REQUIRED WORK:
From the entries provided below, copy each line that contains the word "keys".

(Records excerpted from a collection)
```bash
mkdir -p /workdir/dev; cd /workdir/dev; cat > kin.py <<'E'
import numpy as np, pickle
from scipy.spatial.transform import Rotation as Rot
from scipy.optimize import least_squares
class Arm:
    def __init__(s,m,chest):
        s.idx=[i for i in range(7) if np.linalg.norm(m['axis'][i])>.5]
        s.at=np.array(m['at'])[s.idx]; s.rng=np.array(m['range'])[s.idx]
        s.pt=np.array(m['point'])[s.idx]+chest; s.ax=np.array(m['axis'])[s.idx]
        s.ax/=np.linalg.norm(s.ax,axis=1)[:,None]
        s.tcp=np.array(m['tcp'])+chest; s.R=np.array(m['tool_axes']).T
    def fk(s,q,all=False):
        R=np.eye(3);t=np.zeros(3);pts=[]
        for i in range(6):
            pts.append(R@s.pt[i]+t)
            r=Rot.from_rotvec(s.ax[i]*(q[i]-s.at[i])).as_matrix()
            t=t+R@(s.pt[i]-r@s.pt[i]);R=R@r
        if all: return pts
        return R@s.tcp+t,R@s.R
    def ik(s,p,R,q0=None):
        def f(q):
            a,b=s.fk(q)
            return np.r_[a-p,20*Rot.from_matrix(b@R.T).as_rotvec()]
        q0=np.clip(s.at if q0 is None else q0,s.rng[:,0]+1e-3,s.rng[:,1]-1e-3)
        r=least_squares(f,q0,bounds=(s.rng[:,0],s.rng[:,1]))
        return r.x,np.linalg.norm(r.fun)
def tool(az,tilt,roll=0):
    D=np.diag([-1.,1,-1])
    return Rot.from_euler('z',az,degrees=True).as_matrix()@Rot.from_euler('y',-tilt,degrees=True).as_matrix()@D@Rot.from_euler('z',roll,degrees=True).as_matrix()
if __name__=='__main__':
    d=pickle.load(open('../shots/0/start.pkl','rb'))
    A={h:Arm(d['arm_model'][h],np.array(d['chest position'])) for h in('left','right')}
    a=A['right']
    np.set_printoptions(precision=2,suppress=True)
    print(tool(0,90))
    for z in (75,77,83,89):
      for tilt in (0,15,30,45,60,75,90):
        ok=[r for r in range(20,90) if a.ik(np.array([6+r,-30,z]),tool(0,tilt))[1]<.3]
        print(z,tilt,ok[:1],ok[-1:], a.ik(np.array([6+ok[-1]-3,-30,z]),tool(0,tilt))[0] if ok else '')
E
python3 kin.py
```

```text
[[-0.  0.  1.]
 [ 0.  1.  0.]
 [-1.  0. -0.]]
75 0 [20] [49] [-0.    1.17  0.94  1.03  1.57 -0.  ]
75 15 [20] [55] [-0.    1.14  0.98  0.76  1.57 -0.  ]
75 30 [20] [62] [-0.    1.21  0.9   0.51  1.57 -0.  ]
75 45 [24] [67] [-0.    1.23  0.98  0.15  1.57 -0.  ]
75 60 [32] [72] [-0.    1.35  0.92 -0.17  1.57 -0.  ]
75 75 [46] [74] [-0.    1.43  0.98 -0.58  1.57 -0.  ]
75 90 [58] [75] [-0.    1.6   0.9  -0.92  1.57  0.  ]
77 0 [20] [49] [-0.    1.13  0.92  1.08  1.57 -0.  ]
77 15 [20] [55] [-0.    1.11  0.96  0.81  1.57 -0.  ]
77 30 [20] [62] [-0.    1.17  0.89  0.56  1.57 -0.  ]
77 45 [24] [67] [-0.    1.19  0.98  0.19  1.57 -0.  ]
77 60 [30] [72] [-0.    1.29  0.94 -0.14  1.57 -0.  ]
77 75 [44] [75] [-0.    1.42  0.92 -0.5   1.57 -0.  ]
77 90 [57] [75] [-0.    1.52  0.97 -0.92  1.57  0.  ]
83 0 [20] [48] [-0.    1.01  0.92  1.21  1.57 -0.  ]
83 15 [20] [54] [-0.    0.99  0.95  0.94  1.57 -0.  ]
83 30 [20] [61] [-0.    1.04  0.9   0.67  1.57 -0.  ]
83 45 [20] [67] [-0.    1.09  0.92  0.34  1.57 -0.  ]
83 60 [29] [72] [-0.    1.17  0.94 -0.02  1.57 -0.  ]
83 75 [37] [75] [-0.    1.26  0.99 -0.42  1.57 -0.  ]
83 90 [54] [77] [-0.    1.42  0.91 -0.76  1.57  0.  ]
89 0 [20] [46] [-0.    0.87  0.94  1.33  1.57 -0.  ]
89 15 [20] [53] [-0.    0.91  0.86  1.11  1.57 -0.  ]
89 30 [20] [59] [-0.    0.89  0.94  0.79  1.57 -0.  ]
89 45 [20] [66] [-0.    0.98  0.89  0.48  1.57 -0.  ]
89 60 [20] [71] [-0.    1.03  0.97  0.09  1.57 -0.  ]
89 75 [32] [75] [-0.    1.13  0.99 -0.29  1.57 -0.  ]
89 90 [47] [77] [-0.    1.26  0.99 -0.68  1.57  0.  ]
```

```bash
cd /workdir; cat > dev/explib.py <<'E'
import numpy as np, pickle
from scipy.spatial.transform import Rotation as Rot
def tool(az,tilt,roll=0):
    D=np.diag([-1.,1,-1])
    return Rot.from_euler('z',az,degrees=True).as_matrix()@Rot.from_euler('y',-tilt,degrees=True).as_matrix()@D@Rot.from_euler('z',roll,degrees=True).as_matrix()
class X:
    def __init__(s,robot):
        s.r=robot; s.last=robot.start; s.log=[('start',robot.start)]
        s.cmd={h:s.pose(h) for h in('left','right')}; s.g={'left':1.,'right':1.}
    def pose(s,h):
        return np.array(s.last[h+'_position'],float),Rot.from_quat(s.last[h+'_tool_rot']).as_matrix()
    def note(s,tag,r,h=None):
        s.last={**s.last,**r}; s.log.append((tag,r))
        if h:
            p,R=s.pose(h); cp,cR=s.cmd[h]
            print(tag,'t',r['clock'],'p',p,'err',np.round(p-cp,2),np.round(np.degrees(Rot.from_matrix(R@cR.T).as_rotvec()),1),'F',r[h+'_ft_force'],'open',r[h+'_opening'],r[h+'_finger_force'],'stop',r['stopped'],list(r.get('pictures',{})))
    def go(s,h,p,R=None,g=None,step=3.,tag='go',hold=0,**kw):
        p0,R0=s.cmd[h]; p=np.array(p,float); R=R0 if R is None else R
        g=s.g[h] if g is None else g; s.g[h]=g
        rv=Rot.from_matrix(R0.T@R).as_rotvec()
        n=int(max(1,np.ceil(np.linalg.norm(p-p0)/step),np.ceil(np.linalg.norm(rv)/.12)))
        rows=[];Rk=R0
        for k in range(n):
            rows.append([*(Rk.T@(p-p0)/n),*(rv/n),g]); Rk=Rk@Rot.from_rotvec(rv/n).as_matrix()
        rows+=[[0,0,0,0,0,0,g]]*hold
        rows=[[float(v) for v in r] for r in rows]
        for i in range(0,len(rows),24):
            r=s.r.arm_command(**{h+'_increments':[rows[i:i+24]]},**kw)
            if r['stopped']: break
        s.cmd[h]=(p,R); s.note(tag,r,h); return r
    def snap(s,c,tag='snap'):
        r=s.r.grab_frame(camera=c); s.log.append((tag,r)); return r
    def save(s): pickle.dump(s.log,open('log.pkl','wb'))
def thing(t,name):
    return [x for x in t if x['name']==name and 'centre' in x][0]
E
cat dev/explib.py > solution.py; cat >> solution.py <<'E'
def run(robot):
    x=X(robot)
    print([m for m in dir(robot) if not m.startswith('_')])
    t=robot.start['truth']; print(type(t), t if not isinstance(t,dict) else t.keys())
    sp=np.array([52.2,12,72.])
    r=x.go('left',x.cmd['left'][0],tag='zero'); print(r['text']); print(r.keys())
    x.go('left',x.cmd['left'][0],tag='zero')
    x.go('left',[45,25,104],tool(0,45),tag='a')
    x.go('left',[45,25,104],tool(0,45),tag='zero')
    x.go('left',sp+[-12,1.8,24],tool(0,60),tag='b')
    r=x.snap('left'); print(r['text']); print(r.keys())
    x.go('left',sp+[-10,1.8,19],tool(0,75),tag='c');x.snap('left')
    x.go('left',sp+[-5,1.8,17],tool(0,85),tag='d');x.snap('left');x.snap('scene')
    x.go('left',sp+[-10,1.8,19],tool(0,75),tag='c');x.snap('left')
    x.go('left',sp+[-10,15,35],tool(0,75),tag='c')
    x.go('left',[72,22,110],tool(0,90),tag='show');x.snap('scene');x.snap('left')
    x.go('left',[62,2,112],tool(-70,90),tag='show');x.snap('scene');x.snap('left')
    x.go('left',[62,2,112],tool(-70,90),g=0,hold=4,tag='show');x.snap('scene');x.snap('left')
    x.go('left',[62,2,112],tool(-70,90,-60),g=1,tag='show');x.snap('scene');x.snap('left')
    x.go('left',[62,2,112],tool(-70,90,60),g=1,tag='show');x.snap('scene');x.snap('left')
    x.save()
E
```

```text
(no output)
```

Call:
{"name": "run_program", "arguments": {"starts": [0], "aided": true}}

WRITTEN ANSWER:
    t=robot.start['truth']; print(type(t), t if not isinstance(t,dict) else t.keys())
    r=x.go('left',x.cmd['left'][0],tag='zero'); print(r['text']); print(r.keys())
    r=x.snap('left'); print(r['text']); print(r.keys())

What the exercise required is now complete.